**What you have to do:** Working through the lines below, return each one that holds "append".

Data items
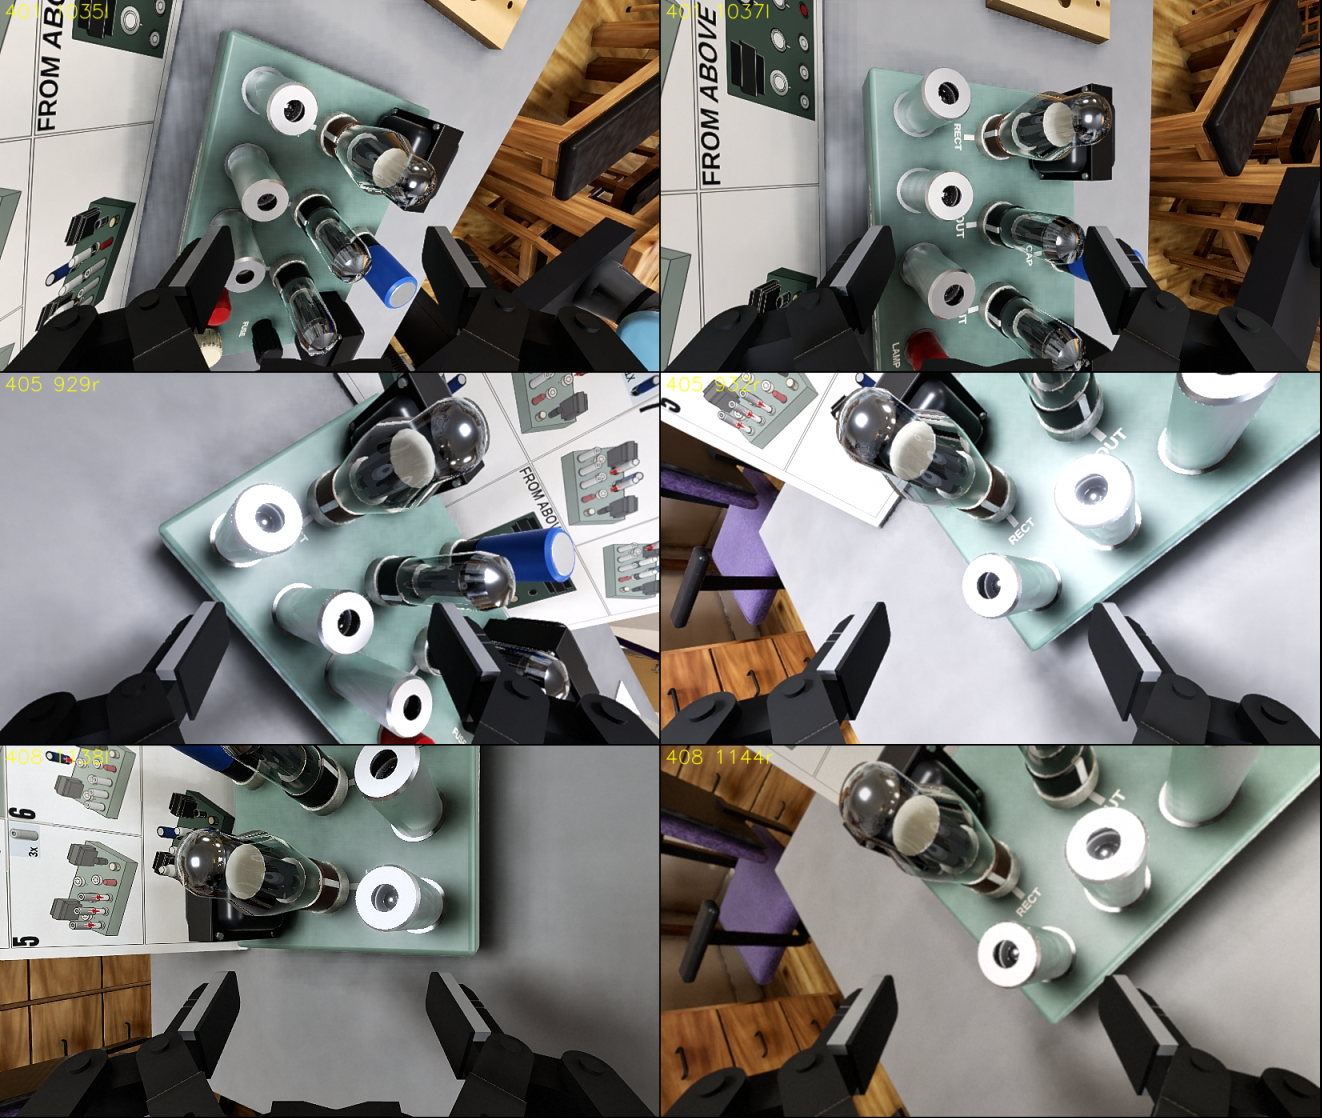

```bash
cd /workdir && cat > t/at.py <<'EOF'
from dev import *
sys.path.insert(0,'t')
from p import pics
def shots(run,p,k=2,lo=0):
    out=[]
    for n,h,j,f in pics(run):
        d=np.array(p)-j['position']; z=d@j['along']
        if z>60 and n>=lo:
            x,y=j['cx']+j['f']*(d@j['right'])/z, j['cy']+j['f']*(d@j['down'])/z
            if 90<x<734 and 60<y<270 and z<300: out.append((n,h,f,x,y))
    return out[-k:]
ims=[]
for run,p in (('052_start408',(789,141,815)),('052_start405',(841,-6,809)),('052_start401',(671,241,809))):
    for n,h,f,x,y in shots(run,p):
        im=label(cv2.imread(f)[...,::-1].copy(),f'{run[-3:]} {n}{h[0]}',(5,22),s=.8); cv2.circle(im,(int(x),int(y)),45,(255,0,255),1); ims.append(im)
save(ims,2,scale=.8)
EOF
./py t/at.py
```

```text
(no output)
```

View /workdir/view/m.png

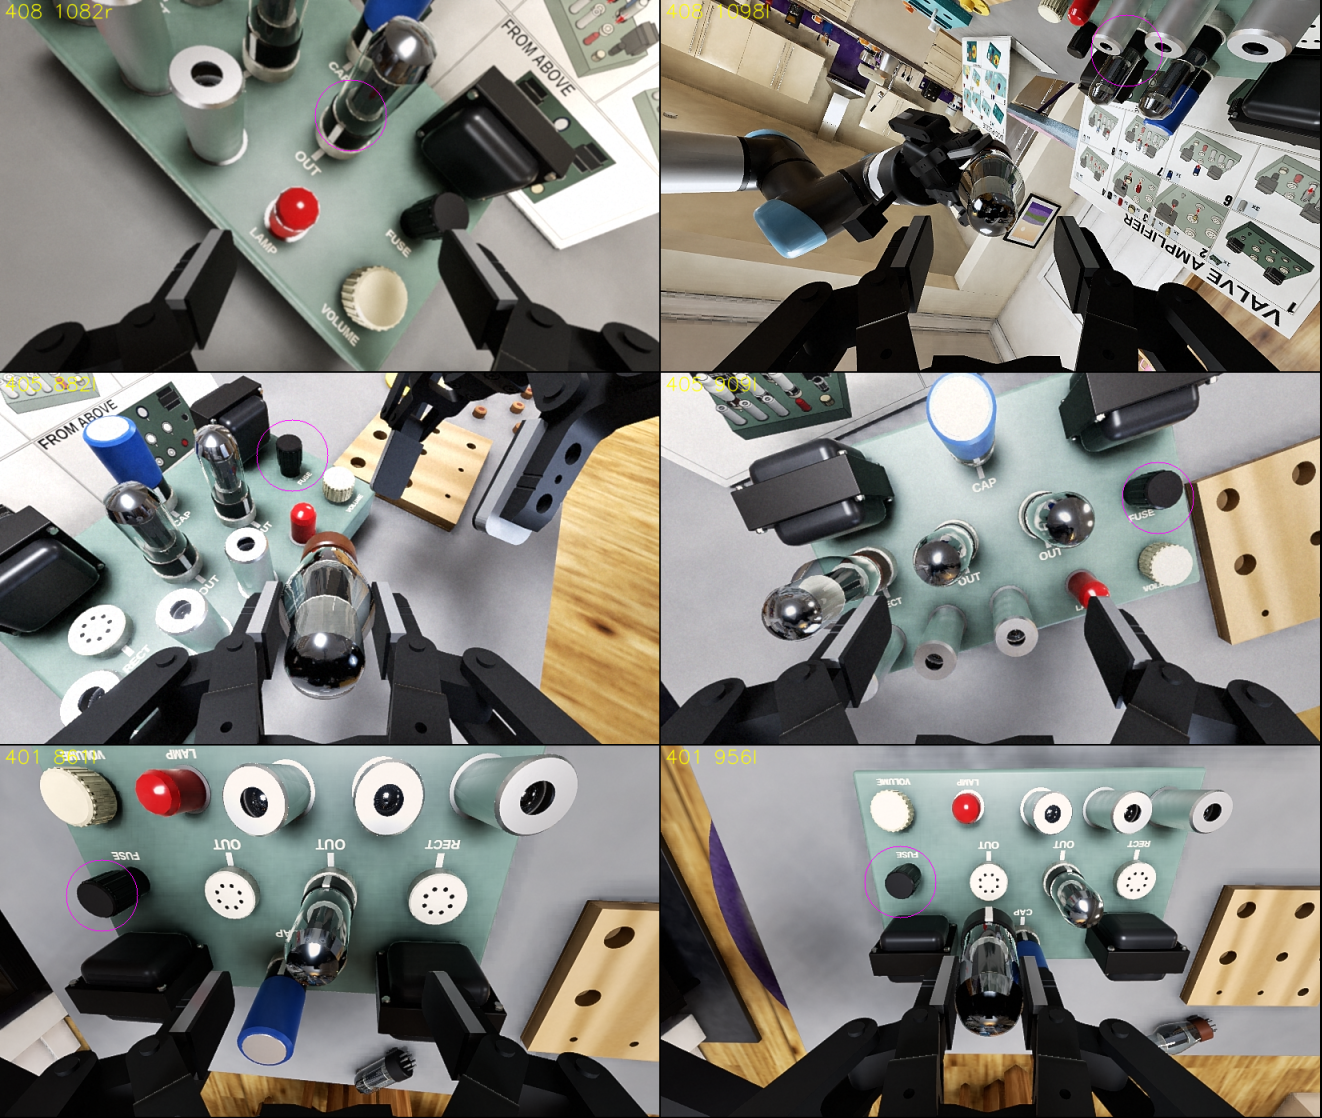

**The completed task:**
            if 90<x<734 and 60<y<270 and z<300: out.append((n,h,f,x,y))
        im=label(cv2.imread(f)[...,::-1].copy(),f'{run[-3:]} {n}{h[0]}',(5,22),s=.8); cv2.circle(im,(int(x),int(y)),45,(255,0,255),1); ims.append(im)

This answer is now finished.